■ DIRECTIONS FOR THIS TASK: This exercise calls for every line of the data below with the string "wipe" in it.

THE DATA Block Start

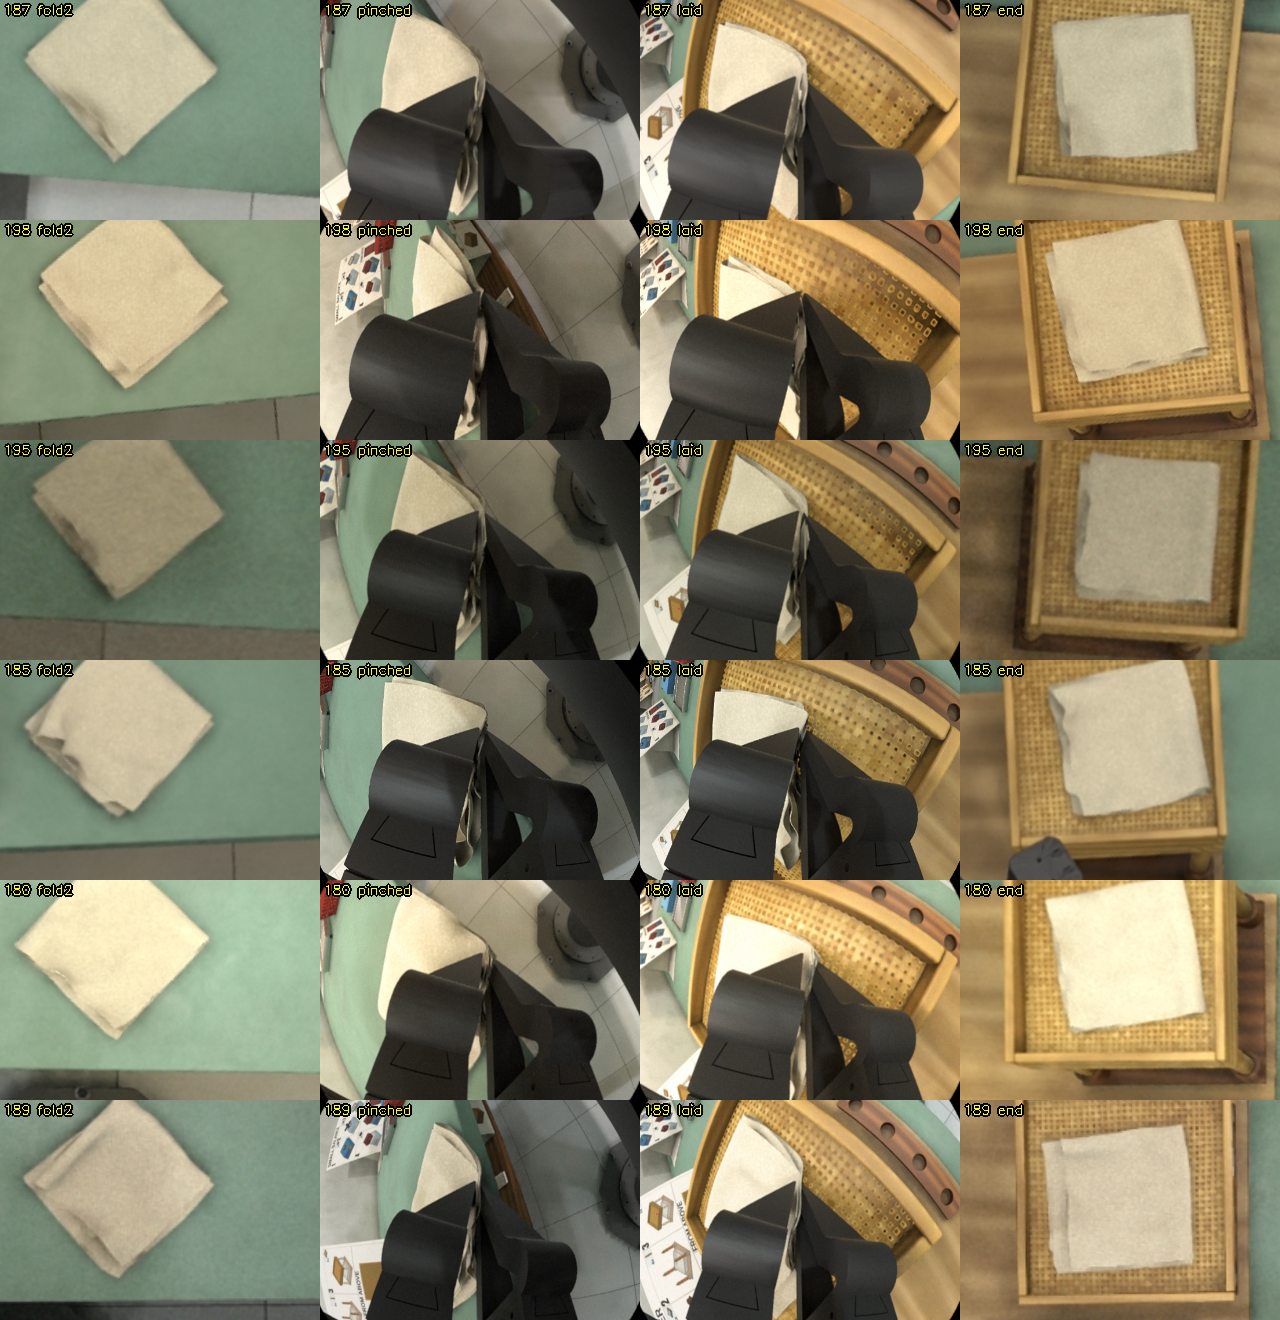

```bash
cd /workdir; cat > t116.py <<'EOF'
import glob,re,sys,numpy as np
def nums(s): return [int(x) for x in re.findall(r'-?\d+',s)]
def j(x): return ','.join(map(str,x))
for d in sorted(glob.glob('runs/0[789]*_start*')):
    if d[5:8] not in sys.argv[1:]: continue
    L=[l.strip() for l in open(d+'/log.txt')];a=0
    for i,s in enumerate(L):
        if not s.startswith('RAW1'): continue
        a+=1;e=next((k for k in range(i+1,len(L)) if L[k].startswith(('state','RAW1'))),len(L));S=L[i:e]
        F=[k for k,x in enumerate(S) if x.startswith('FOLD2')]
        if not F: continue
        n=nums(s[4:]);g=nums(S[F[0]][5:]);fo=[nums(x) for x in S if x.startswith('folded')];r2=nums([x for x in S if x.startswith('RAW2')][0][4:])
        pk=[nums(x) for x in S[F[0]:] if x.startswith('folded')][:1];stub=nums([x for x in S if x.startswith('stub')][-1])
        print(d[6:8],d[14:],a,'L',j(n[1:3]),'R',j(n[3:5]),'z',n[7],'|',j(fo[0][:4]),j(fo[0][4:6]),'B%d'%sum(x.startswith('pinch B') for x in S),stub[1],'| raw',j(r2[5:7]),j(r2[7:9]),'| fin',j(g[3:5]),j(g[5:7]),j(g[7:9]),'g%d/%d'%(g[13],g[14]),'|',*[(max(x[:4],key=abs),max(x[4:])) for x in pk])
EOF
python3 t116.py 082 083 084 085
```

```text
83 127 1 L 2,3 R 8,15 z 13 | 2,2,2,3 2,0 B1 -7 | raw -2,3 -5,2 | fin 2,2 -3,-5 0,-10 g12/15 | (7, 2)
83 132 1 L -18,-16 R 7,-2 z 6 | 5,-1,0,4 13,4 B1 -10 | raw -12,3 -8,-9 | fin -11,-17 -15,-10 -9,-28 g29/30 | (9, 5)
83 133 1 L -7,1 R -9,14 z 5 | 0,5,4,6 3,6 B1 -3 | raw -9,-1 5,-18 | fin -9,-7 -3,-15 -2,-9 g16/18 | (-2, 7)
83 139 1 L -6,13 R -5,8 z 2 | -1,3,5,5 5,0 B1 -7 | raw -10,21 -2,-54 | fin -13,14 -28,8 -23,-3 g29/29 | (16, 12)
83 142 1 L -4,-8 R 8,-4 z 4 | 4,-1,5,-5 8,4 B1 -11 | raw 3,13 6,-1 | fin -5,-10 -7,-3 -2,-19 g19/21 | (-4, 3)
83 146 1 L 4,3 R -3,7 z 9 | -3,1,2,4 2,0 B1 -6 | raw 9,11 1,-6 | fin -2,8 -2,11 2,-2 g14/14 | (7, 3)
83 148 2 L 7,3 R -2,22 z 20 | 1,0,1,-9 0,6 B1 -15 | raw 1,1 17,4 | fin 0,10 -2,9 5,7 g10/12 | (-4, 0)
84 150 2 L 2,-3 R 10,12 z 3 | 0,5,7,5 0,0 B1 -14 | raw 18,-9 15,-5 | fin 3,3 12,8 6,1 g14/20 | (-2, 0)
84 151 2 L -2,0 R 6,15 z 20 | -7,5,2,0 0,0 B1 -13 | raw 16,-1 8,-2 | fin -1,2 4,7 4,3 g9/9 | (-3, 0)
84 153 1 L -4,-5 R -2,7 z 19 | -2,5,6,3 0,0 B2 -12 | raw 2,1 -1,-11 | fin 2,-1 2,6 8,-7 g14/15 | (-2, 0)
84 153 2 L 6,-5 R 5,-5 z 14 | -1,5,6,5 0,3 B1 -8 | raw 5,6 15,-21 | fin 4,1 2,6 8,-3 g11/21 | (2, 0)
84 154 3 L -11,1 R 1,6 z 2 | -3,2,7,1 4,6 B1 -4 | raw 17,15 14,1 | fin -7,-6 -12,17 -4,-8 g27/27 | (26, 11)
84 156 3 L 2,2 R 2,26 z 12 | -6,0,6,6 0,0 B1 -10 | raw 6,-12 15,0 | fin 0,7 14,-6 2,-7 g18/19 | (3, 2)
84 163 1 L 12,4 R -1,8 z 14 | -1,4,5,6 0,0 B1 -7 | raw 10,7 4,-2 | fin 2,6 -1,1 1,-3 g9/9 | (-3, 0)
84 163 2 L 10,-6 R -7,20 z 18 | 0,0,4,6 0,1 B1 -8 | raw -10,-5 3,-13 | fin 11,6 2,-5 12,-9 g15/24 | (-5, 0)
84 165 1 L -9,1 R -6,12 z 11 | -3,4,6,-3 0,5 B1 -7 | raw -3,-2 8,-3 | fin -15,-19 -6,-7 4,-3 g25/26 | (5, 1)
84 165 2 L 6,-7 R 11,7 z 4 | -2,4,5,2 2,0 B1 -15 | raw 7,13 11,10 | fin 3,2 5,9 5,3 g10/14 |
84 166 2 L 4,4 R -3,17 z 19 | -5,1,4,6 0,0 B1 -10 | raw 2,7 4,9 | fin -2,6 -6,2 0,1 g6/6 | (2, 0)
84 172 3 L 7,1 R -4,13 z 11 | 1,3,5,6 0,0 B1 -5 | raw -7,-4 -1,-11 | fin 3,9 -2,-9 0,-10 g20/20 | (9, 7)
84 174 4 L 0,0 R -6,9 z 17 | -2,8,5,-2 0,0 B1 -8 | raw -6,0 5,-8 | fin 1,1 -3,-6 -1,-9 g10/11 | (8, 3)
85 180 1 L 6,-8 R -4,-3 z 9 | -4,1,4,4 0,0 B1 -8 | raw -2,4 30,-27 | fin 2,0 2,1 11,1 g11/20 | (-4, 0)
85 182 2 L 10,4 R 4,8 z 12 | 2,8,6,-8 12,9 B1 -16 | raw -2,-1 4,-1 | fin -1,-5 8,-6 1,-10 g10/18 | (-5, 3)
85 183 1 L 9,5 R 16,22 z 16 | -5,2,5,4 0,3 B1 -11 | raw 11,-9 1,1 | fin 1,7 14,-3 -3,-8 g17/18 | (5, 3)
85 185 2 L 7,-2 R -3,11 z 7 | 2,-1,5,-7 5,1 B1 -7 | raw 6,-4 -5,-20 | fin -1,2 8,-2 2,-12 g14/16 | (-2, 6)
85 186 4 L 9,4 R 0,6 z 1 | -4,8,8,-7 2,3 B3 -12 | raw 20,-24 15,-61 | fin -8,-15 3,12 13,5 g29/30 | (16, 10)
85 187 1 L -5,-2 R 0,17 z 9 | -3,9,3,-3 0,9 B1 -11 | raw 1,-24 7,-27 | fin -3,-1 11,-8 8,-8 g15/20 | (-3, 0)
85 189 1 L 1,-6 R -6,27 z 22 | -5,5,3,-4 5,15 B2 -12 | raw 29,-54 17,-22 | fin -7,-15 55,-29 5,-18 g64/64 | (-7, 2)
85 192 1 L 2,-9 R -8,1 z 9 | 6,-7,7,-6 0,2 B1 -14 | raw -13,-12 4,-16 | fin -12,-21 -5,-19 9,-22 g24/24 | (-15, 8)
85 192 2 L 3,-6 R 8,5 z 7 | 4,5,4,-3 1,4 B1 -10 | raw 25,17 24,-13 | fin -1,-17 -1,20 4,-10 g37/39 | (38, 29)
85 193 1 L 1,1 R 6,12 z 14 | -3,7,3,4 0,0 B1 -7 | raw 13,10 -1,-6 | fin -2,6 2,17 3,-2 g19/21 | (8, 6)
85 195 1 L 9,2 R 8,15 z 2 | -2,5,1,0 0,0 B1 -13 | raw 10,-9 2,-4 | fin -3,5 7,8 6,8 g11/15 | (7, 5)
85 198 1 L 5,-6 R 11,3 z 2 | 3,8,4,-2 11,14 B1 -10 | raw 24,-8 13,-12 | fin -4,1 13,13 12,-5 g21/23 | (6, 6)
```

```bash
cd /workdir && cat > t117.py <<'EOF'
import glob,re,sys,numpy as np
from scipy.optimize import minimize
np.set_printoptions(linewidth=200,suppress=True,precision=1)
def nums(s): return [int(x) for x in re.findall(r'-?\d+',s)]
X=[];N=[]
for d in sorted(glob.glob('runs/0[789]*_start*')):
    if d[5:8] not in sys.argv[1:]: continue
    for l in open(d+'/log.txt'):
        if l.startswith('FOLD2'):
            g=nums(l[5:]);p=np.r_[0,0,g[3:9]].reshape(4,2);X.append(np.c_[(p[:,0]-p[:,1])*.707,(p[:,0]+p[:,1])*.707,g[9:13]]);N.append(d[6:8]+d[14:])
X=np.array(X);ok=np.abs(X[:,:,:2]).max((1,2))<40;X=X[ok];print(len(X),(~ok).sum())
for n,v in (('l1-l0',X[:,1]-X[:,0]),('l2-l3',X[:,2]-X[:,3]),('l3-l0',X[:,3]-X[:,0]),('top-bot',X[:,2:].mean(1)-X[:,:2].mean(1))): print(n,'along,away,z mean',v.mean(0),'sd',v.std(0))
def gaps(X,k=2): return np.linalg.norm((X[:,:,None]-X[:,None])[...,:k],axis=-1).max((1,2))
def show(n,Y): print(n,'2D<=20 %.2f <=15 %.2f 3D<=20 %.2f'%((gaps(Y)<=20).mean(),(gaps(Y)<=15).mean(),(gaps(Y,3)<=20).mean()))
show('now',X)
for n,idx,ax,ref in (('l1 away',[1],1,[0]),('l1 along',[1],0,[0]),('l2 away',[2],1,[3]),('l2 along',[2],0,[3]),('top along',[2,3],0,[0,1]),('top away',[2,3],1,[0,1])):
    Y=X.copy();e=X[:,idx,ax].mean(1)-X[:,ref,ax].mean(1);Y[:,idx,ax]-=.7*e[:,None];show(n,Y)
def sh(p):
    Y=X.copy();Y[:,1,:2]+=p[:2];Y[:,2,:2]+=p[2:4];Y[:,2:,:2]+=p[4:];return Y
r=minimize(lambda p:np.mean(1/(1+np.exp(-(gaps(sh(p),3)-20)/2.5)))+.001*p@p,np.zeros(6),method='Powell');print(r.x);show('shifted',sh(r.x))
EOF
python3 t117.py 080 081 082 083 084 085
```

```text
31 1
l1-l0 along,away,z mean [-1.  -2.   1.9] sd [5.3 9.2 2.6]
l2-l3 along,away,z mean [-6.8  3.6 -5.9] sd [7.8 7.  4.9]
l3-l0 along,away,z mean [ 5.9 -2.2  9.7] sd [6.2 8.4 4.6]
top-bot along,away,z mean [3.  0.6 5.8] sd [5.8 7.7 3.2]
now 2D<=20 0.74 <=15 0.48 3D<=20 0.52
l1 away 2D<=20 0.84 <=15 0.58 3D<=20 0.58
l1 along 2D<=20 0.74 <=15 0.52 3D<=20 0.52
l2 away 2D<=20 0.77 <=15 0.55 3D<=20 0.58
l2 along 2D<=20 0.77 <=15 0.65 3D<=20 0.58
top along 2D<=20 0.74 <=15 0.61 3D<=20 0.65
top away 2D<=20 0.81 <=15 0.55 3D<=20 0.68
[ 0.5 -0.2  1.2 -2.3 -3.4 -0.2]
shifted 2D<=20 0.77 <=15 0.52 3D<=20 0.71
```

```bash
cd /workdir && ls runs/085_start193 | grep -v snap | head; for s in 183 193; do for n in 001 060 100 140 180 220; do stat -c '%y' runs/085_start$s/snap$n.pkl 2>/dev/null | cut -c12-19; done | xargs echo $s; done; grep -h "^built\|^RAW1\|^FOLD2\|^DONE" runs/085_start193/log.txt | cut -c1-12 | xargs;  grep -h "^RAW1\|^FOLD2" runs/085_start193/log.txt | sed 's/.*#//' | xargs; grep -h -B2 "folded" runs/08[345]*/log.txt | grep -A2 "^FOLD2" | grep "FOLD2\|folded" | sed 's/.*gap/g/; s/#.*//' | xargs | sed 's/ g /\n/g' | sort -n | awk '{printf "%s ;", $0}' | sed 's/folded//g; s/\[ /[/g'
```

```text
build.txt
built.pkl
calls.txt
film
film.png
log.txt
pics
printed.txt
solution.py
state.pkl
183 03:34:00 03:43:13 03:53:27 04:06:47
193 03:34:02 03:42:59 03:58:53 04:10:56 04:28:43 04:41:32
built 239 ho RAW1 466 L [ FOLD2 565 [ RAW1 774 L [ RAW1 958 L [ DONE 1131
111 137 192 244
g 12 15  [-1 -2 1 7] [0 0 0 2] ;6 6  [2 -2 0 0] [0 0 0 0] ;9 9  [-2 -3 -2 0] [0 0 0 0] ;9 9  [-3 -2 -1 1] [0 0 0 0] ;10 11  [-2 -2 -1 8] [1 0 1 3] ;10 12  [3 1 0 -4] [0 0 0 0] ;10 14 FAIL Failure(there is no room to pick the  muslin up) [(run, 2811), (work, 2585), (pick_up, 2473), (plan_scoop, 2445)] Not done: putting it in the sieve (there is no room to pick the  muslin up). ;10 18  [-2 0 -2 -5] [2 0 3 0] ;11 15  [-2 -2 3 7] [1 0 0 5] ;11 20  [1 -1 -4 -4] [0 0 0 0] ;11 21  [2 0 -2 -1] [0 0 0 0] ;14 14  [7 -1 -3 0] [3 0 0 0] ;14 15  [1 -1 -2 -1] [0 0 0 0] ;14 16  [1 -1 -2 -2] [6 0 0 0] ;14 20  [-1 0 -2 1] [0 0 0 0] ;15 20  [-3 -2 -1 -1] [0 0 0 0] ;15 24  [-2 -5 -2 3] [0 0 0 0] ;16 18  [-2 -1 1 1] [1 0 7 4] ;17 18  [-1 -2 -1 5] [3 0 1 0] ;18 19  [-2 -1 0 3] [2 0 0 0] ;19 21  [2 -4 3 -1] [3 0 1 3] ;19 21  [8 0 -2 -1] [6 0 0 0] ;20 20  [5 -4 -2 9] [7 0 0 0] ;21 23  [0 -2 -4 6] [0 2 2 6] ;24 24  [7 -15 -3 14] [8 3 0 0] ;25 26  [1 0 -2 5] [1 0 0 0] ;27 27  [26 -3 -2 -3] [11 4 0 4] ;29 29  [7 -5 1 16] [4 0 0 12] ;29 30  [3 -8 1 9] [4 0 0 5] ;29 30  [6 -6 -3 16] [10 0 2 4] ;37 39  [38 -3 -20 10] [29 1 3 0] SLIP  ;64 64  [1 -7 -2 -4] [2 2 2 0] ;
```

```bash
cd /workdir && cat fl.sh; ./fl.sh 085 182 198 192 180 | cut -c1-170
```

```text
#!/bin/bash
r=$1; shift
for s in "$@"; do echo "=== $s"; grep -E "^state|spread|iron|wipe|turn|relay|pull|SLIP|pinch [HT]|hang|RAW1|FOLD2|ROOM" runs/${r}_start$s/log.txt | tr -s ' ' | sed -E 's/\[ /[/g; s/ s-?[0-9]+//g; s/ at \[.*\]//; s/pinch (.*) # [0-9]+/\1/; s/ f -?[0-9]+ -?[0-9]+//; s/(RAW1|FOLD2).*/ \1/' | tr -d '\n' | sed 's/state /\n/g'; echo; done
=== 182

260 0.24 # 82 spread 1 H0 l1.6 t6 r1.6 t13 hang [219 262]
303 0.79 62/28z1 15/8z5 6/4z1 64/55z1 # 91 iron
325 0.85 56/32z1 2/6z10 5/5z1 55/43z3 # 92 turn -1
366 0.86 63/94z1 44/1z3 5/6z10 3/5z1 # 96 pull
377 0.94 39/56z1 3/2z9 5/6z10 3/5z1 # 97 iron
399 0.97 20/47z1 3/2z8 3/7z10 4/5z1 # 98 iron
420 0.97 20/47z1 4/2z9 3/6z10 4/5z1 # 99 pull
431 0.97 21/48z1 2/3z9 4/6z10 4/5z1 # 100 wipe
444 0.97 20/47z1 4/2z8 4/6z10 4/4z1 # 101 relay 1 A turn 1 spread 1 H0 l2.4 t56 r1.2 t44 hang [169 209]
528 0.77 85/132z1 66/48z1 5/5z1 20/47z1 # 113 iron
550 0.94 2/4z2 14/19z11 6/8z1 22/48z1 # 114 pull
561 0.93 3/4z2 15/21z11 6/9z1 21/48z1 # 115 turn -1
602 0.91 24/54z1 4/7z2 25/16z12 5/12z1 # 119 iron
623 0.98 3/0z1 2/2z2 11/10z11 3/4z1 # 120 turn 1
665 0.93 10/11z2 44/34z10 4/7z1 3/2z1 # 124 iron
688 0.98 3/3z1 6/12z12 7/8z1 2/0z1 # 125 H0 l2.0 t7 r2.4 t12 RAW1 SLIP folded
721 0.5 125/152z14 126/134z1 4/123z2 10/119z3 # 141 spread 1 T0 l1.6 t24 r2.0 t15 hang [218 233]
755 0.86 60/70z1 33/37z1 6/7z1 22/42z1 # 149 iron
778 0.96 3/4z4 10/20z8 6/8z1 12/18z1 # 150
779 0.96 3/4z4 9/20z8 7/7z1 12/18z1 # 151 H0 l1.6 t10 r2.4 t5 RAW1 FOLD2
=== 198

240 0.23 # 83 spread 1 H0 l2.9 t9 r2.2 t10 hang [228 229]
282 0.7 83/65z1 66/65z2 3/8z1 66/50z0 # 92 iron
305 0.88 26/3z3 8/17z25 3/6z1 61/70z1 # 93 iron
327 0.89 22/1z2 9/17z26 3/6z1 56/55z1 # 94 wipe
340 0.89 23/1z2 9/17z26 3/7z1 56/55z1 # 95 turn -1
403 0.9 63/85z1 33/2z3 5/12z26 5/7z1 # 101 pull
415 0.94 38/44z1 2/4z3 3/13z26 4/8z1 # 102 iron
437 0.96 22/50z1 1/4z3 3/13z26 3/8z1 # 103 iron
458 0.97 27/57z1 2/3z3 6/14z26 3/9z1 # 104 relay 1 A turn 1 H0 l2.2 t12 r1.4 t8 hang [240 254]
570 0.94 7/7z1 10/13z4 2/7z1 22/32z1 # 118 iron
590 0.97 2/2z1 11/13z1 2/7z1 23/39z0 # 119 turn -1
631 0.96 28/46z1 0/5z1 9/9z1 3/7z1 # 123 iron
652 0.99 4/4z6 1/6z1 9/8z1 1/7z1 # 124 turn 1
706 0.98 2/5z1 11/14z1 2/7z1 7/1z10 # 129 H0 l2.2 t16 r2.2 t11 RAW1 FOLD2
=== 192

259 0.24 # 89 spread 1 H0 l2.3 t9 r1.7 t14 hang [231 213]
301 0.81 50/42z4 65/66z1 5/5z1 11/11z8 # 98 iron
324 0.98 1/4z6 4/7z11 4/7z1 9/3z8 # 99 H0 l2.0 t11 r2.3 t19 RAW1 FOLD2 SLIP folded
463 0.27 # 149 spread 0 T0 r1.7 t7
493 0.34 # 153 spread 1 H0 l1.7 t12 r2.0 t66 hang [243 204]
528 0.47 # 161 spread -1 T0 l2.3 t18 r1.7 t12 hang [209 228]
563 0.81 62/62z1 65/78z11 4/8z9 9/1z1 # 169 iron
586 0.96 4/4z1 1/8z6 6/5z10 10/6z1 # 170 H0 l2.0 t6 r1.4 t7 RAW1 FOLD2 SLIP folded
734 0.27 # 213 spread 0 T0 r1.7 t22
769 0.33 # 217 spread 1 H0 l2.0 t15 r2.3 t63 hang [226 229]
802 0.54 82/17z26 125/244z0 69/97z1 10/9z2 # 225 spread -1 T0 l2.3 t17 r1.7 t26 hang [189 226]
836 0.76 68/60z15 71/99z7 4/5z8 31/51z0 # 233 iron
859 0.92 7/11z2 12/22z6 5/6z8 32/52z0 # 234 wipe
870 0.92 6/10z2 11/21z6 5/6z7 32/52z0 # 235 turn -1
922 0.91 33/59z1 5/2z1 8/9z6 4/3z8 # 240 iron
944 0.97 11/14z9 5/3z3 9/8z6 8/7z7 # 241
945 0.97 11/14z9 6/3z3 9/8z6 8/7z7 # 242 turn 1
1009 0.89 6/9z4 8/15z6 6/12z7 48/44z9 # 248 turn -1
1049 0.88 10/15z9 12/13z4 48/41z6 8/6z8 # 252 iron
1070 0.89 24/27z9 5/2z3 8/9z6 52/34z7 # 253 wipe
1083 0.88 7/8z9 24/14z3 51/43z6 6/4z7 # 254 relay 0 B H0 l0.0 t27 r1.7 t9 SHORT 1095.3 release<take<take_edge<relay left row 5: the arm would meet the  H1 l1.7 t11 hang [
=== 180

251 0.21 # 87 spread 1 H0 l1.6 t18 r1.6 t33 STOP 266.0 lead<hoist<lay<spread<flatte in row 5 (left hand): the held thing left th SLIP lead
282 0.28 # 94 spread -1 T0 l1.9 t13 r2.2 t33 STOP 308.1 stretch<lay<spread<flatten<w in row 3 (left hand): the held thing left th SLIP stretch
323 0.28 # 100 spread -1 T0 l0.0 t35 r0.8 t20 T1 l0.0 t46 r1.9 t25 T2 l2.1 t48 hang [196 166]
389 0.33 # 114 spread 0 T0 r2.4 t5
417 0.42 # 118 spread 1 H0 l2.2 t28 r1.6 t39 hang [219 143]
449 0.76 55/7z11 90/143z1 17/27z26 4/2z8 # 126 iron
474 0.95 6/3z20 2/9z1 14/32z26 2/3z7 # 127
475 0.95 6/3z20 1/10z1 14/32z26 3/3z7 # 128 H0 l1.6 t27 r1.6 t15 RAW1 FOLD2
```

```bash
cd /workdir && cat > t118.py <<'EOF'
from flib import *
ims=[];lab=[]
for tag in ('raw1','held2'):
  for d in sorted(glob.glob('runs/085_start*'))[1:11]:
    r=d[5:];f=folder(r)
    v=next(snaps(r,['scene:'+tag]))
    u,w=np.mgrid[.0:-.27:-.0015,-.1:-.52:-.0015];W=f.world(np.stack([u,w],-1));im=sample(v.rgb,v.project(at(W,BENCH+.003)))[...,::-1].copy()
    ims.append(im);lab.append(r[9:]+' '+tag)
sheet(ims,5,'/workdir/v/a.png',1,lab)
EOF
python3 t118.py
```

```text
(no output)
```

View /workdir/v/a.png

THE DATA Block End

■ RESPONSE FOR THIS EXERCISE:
for s in "$@"; do echo "=== $s"; grep -E "^state|spread|iron|wipe|turn|relay|pull|SLIP|pinch [HT]|hang|RAW1|FOLD2|ROOM" runs/${r}_start$s/log.txt | tr -s ' ' | sed -E 's/\[ /[/g; s/ s-?[0-9]+//g; s/ at \[.*\]//; s/pinch (.*) # [0-9]+/\1/; s/ f -?[0-9]+ -?[0-9]+//; s/(RAW1|FOLD2).*/ \1/' | tr -d '\n' | sed 's/state /\n/g'; echo; done
431 0.97 21/48z1 2/3z9 4/6z10 4/5z1 # 100 wipe
327 0.89 22/1z2 9/17z26 3/6z1 56/55z1 # 94 wipe
859 0.92 7/11z2 12/22z6 5/6z8 32/52z0 # 234 wipe
1070 0.89 24/27z9 5/2z3 8/9z6 52/34z7 # 253 wipe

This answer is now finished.